Here we are, alone in our bed, in complete darkness.
As miserable as we are, we call him, the devil, the evil, the most feared between heaven and hell. Whether we are religious or not, we know that the dark side is not just a fairytale. So, we hope further, a demon may appear to us and judge our offer, giving us a good deal:

„Not bad this soul you are having here, the additional Ferrari will not happen, though. What you have to offer isn’t good enough for that „, growls the beast, while I’m disappointed and a little defiant, too.
„Yes OK. Then I’ll can go down a bit. Leave the Ferrari out. That will be fine with me.
The five million in my account, the villa, and the power I still receive?“, I ask, feeling like an ingenious master of haggling.
„Hm, a bit of provincial power is already in it sure, will not be as much as you may imagine. Like globally. No, no. This soul is more than ok but not excellent. You should have taken better care of it. Do you know what I mean? After all, you do not buy a good, used car, to resell it, looking like garbage, for the same price you got it. A good price can only be achieved with good maintenance and seriously, what I’m willing to pay you is a really fair trade. “

As we smile to ourselves, we think if this is how a deal with the devil might look like.
Why the hell it is then, that nobody ever shows up, if you want to make an offer?
Are these the nights, that do not let us sleep? Those who let us see the truth:
There is no agreement. Not at all.
No artistically and religiously staged pact with the devil. No contract, no pact, and certainly no one who rewards us for promising him our immortal soul.
As if a promise were necessary for that!

What’s the sad truth is, that we deal with the devil on a daily basis. Constantly.
Every day of our lives, in almost every moment, we can and even must decide. Most possibly, the devil does not come along as that dark mythical creature with horns, but he is still there. An evil energy, just waiting for us to reach for it. Every day. Right around the corner.

We do not need a book, a preacher or a teacher, to know what is right and wrong. Our soul, on the other hand, we should pay attention to, because who knows what we may need it for. Every day, for the rest of our existence.

30 years

It must have been on my fourth birthday when family and friends sat with us around our large dining room table. The cake right in front of me. All eyes on me, the birthday girl. Just like Dad’s camera: „Jenny, look here, hello,“ he wanted to get my attention.
I didn’t want cake. I did not want a birthday or guests. Also, I would have given up the gifts, if there was no other way.
I ran to my room crying. That stupid birthday! I figured it is something I don’t want because someone had told me, the more birthdays I would have, the sooner my parents would go forever. They would die!
My little heart could not stand this thought. My big heart, still cannot. The birthday was continued after, I was convinced, that, had nothing to do with my birthdays!

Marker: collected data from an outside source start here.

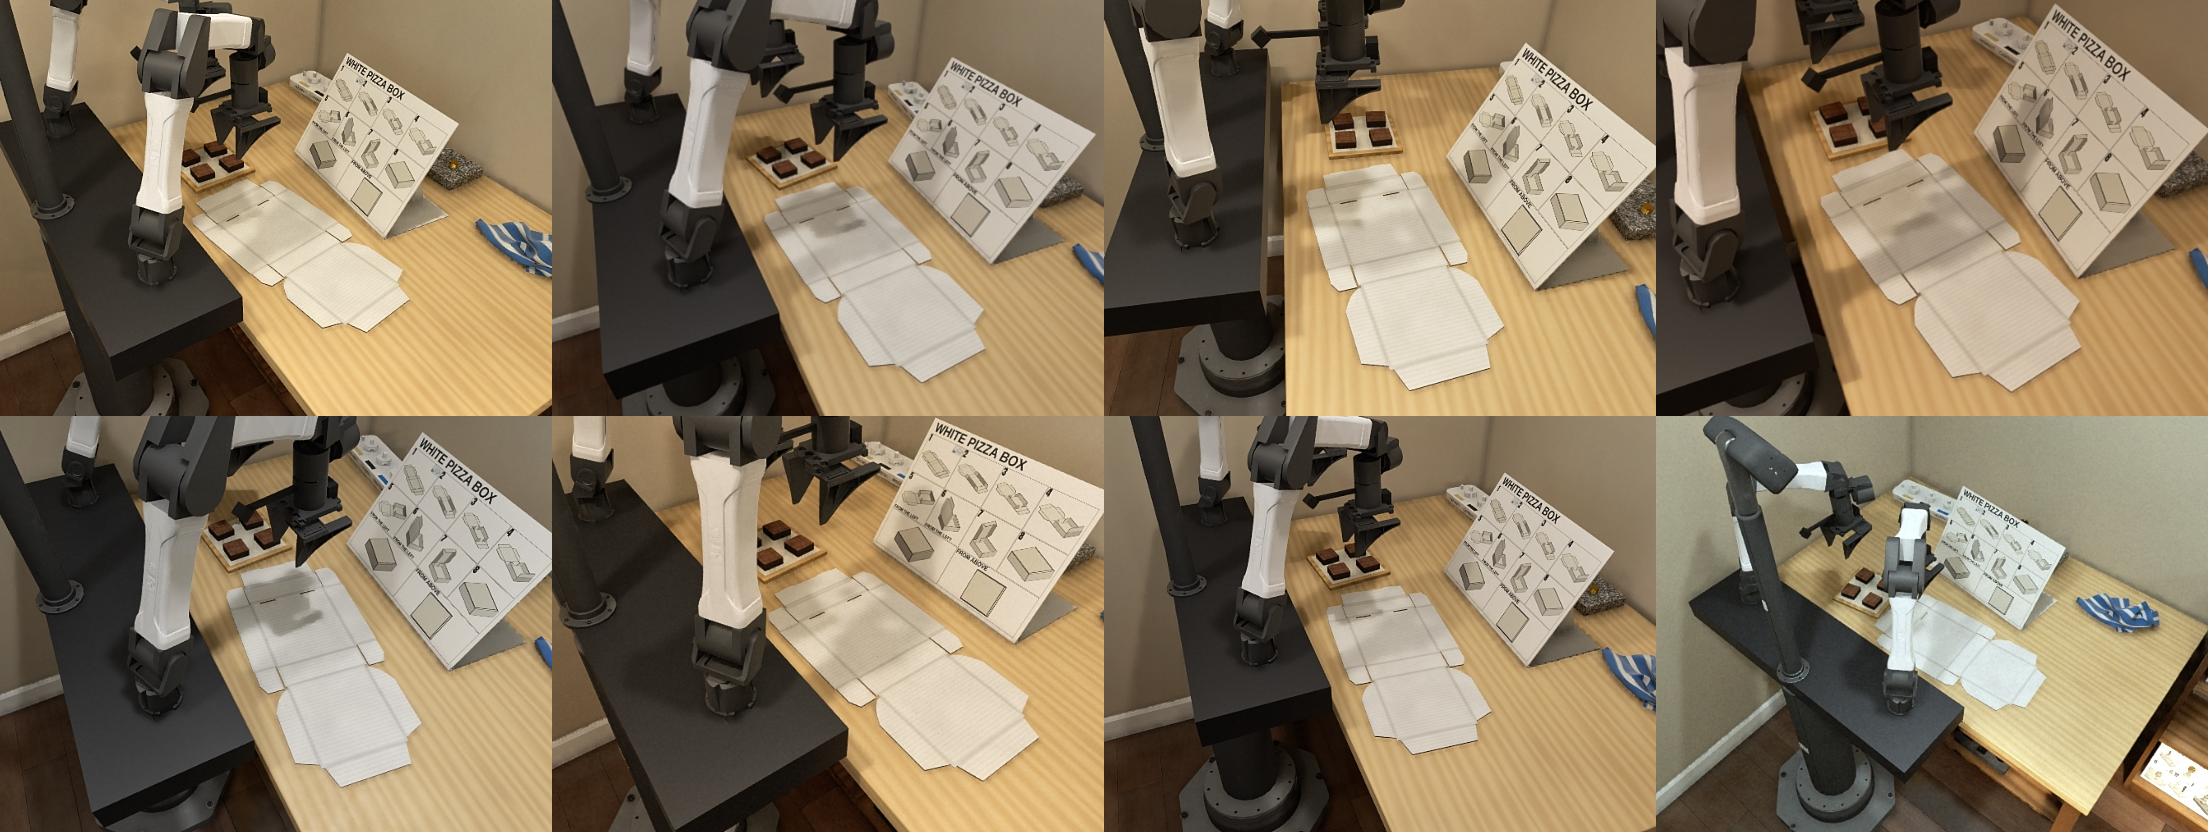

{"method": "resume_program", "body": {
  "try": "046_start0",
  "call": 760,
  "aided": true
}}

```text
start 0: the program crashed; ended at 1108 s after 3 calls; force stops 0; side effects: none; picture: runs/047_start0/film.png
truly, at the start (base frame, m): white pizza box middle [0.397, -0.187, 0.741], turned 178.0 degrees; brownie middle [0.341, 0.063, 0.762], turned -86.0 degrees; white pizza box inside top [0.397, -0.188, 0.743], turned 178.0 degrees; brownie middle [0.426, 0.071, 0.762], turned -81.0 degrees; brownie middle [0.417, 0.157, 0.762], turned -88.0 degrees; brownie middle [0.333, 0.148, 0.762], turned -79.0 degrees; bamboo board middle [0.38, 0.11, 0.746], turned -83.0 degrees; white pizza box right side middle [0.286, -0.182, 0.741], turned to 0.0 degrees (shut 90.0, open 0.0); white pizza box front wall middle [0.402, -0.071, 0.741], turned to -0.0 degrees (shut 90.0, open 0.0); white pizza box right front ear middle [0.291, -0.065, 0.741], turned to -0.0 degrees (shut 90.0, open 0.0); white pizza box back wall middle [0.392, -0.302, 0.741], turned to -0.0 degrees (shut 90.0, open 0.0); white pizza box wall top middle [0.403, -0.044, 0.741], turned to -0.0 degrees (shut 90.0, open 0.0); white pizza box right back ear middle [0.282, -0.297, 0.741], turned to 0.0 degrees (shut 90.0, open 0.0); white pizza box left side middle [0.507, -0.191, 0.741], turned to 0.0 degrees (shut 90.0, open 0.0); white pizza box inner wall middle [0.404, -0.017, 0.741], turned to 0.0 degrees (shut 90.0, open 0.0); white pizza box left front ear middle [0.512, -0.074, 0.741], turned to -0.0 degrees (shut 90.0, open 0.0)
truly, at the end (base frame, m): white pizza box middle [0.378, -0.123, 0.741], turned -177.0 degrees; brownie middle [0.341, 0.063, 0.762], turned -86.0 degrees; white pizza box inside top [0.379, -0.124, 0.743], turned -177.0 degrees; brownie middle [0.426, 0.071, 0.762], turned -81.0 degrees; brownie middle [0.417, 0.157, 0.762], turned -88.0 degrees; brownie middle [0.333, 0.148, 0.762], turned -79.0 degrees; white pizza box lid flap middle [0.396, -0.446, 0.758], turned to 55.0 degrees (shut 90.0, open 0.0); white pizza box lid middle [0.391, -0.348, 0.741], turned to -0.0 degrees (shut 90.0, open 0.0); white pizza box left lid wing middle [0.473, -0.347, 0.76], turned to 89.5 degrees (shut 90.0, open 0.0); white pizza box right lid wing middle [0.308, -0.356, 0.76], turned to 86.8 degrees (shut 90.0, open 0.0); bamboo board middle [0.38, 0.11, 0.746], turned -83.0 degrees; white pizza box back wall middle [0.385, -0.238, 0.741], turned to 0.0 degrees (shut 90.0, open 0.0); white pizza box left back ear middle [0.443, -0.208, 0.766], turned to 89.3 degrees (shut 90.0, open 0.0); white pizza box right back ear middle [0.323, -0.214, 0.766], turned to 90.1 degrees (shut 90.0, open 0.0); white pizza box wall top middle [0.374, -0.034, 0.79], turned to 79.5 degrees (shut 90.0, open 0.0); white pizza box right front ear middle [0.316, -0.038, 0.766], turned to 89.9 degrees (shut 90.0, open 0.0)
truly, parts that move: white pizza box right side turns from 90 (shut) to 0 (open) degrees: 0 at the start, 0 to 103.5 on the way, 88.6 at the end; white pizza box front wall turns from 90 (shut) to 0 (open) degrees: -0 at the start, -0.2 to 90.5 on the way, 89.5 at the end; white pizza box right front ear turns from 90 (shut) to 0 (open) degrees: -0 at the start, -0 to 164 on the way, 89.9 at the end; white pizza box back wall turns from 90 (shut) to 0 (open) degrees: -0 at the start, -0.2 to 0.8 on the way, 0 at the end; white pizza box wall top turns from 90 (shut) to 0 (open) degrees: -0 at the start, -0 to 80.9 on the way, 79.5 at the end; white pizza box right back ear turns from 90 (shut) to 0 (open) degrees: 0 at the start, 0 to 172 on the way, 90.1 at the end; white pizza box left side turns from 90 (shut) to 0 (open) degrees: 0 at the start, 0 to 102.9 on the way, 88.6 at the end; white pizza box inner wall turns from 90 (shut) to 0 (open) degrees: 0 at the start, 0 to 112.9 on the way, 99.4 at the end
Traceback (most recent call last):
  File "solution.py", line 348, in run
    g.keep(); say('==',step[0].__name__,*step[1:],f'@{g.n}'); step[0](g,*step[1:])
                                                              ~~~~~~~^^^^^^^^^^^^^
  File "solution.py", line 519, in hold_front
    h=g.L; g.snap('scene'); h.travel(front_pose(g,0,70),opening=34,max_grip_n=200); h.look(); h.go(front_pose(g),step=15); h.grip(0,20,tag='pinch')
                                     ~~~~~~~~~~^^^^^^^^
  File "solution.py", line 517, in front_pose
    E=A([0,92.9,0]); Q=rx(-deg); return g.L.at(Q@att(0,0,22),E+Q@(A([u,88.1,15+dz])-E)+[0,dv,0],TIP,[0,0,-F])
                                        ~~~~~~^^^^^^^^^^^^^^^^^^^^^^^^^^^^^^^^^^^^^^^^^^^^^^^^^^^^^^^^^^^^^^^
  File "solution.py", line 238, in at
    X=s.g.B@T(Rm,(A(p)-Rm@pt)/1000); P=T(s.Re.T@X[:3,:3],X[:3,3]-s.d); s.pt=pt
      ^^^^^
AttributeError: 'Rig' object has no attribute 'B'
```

Today, I know that there are children for whom there is no birthday-party at all. Nor do they fear of losing their parents then, because they have lost them long ago. They never knew how salty a piece of birthday cake tastes, after hours of tears.
There was never cake for them either. Adults for whom that piece of cake, when the time for their most beloved people came, tastes just as salty.

30 years are not enough. I have the best, you.
Even if 30 more years have passed, I will always want more. Grab that piece of time, all I can carry, as if it were only for me alone. Knowing that none of us has unlimited time, but we all have that moment when our time is up.

I had 30 years.
I had love.
I had home.
I had courage.
I had difficulties.
I had respect.
I had strength.
I had fun.
I had tears.
I had role models.
I had discussions.
I had my opinion.

I have you.

For my dear parents: I will never get enough.
Perfection is an illusion. But if it was real, you would be very close to it.